Deathofsocrates1 “Analytic” philosophy today names a style of doing philosophy, not a philosophical program or a set of substantive views. Analytic philosophers, crudely speaking, aim for argumentative clarity and precision; draw freely on the tools of logic; and often identify, professionally and intellectually, more closely with the sciences and mathematics, than with the humanities…. The foundational figures of this tradition are philosophers like Gottlob Frege, Bertrand Russell, the young Ludwig Wittgenstein and G.E. Moore; other canonical figures include Carnap, Quine, Davidson, Kripke, Rawls, Dummett, and Strawson…

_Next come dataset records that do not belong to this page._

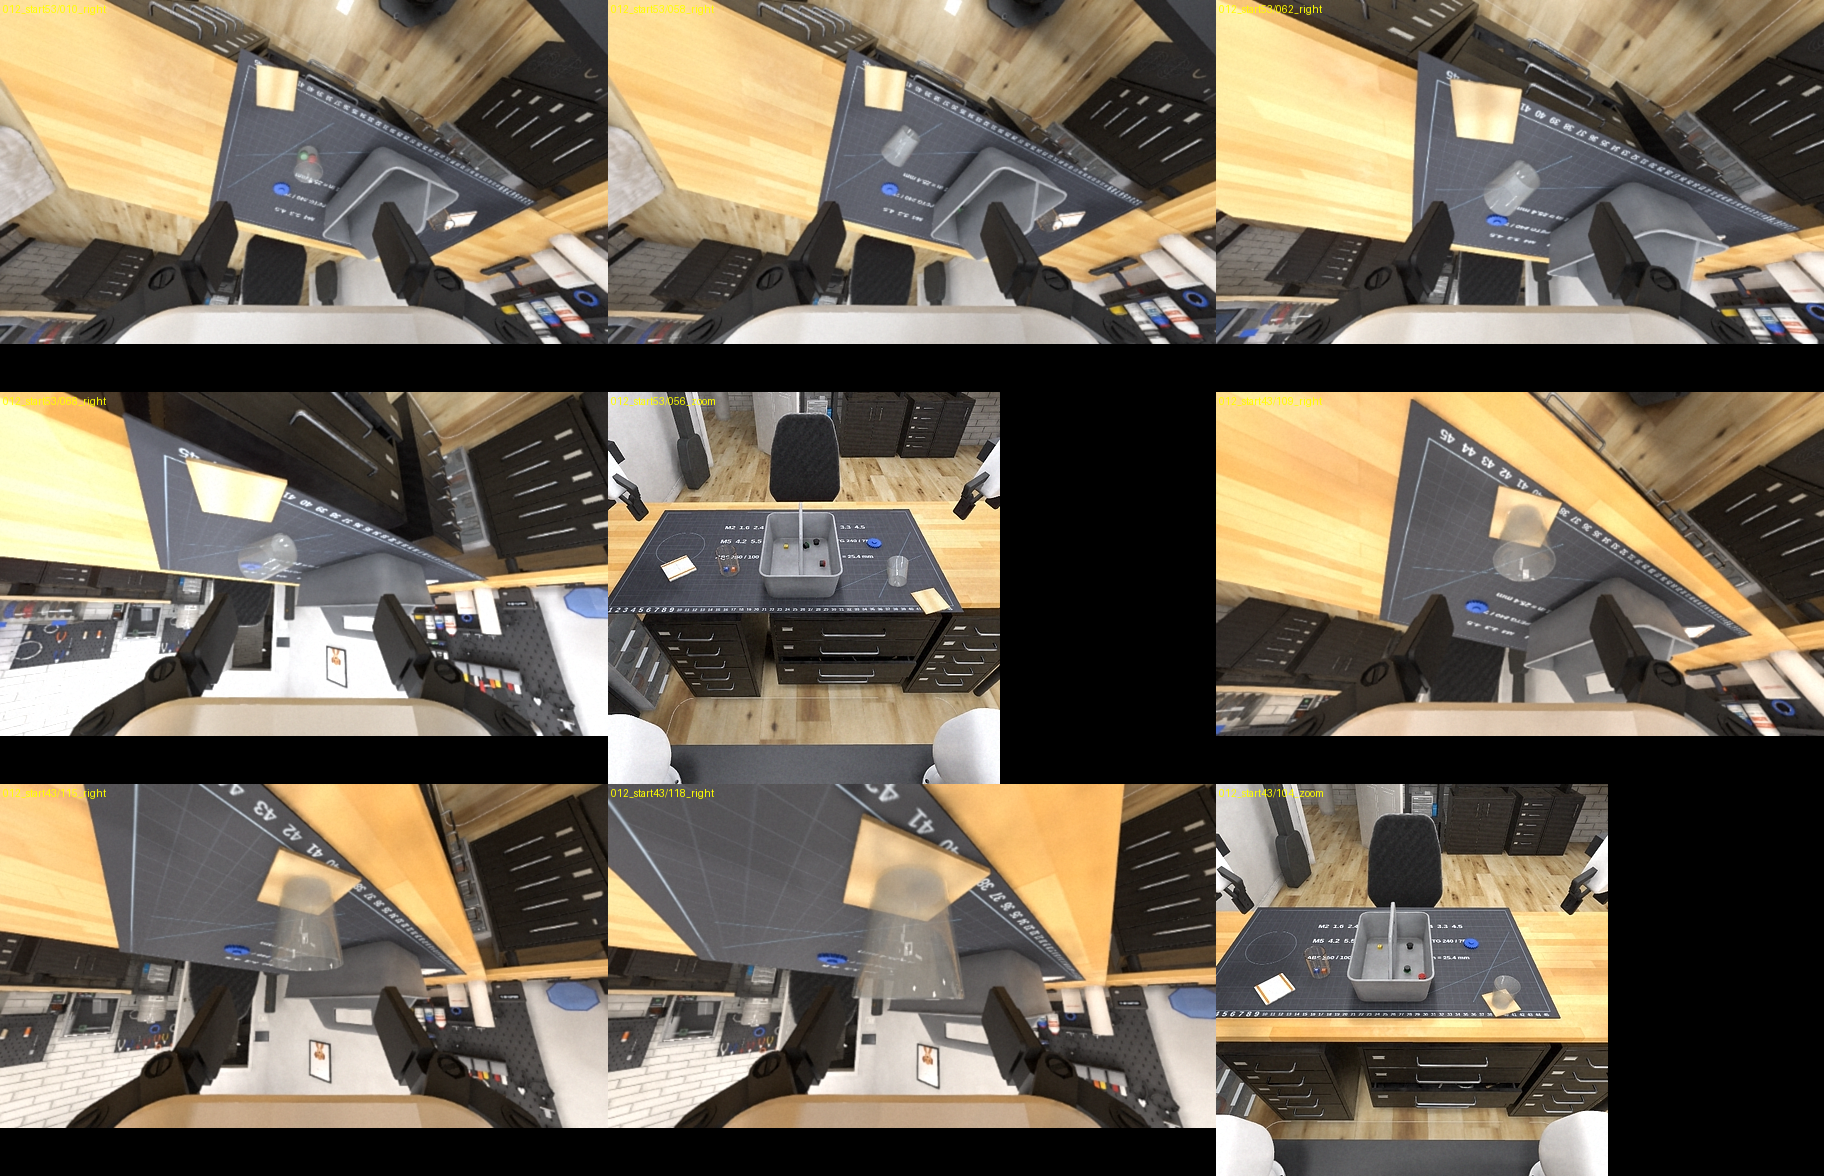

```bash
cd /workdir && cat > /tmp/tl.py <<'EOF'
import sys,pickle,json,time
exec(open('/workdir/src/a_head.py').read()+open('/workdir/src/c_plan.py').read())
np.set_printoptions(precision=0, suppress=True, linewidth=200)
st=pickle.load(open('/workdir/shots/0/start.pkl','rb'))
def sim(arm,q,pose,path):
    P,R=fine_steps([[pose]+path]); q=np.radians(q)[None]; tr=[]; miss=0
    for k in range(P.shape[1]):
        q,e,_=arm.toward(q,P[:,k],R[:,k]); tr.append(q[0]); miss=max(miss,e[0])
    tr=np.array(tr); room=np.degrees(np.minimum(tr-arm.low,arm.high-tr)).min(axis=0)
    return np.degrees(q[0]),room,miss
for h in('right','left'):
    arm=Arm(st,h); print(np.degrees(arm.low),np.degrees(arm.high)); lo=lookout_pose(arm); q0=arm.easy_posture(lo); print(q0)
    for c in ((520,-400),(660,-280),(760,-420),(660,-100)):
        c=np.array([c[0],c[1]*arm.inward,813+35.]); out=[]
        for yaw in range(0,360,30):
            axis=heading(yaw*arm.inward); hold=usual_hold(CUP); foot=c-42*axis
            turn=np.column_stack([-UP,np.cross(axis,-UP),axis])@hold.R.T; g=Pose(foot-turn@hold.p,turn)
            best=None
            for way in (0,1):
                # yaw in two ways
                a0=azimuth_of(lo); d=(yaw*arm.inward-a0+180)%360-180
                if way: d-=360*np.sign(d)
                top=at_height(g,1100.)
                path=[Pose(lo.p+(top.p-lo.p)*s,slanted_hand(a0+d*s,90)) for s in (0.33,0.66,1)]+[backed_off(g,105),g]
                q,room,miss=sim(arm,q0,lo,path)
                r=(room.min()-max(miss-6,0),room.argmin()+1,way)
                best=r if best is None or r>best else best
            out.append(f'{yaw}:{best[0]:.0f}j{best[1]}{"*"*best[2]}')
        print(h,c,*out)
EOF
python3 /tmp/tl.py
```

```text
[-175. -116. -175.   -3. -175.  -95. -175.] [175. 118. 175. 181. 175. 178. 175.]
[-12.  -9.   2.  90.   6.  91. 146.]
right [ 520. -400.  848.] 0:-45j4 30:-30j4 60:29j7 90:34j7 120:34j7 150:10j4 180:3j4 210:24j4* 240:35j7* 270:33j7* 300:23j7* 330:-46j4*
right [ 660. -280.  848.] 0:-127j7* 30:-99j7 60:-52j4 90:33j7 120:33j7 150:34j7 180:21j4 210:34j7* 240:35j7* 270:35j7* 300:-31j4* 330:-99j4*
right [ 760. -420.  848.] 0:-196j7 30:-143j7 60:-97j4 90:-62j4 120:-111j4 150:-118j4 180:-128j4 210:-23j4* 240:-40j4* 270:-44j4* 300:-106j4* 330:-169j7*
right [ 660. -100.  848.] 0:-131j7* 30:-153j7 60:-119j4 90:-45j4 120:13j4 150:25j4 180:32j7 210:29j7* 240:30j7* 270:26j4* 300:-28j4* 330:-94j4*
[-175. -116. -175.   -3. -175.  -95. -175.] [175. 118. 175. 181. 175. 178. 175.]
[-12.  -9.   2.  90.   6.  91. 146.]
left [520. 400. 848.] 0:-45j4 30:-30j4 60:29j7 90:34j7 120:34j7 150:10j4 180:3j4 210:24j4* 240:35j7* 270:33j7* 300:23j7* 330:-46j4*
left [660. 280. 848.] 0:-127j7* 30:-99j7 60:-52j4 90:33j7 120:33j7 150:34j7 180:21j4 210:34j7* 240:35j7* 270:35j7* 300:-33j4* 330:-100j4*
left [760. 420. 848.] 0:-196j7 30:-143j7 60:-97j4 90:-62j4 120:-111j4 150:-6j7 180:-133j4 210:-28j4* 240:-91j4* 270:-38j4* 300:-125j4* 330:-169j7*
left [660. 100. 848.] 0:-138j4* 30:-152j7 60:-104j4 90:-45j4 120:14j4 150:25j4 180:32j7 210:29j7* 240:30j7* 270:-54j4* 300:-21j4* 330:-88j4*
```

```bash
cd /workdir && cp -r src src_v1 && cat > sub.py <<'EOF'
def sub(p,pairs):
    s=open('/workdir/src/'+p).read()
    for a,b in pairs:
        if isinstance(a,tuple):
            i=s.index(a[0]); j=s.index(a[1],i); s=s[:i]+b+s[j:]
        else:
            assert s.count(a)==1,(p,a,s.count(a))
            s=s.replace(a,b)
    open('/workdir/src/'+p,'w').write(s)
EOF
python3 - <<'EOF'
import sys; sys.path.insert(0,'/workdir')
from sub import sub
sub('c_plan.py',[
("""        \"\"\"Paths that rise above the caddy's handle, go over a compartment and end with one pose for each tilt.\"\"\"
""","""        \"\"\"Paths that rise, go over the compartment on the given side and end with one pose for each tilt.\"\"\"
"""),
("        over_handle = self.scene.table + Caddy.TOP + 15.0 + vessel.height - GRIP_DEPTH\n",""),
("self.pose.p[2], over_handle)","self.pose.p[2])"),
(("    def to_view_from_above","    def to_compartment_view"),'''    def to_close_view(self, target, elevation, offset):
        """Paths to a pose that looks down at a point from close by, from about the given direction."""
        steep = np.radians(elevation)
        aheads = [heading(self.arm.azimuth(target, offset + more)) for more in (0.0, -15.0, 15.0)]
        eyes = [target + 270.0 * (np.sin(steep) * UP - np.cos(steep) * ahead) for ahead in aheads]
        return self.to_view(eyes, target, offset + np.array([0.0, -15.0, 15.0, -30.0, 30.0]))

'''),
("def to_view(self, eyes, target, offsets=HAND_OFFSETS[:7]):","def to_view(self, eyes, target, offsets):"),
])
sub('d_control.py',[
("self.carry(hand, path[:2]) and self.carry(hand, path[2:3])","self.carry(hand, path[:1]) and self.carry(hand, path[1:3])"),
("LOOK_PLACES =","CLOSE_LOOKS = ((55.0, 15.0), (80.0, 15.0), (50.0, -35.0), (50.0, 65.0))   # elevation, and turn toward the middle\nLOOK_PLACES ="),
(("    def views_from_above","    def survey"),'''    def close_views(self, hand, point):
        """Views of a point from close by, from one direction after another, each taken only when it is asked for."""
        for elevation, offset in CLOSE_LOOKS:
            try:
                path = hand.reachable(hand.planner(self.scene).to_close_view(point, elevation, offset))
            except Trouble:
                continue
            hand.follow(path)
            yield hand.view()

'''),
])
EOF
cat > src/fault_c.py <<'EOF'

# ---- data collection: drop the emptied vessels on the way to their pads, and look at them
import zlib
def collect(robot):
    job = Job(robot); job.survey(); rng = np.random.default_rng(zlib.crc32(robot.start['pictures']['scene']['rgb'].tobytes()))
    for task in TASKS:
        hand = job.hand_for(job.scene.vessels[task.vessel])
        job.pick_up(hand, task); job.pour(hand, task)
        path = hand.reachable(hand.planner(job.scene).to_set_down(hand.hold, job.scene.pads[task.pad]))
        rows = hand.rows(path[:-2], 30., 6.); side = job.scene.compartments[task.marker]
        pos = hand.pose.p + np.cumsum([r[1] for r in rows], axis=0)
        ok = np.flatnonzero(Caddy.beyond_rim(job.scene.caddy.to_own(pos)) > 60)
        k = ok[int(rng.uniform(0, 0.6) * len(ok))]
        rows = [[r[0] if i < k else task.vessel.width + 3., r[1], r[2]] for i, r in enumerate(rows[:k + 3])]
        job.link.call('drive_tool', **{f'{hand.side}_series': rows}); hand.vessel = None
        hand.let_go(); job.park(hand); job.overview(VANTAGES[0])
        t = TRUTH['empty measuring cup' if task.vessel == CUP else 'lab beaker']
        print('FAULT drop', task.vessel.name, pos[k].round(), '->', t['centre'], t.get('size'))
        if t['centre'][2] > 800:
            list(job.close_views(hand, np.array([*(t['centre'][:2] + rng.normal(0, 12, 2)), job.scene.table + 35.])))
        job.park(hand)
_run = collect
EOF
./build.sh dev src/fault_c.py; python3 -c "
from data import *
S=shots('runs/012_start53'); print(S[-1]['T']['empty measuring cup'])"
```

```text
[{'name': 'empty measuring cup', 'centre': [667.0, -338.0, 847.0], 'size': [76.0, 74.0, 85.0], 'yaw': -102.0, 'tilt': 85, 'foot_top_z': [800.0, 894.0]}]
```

“Continental” philosophy, by contrast, demarcates a group of (primarily) French and German philosophers of the 19th and 20th centuries…. The foundational figure of this tradition is usually thought to be Hegel; other canonical figures include the other post-Kantian German Idealists (e.g., Fichte, Schelling), Schopenhauer, Kierkegaard, Marx, Nietzsche, Husserl, Heidegger, Merleau-Ponty, Sartre, Gadamer, Horkheimer, Adorno, Marcuse, Habermas, and Foucault. Continental philosophy is sometimes distinguished by its style (more literary, less analytical, less reliant on formal logic), its concerns (more interested in actual political and cultural issues and, loosely speaking, the human situation and its “meaning”), and some of its substantive commitments (more self-conscious about the relation of philosophy to its historical situation).

Read more. Additional views here, here, here, and here. Not everyone agrees there is a sharp division anymore.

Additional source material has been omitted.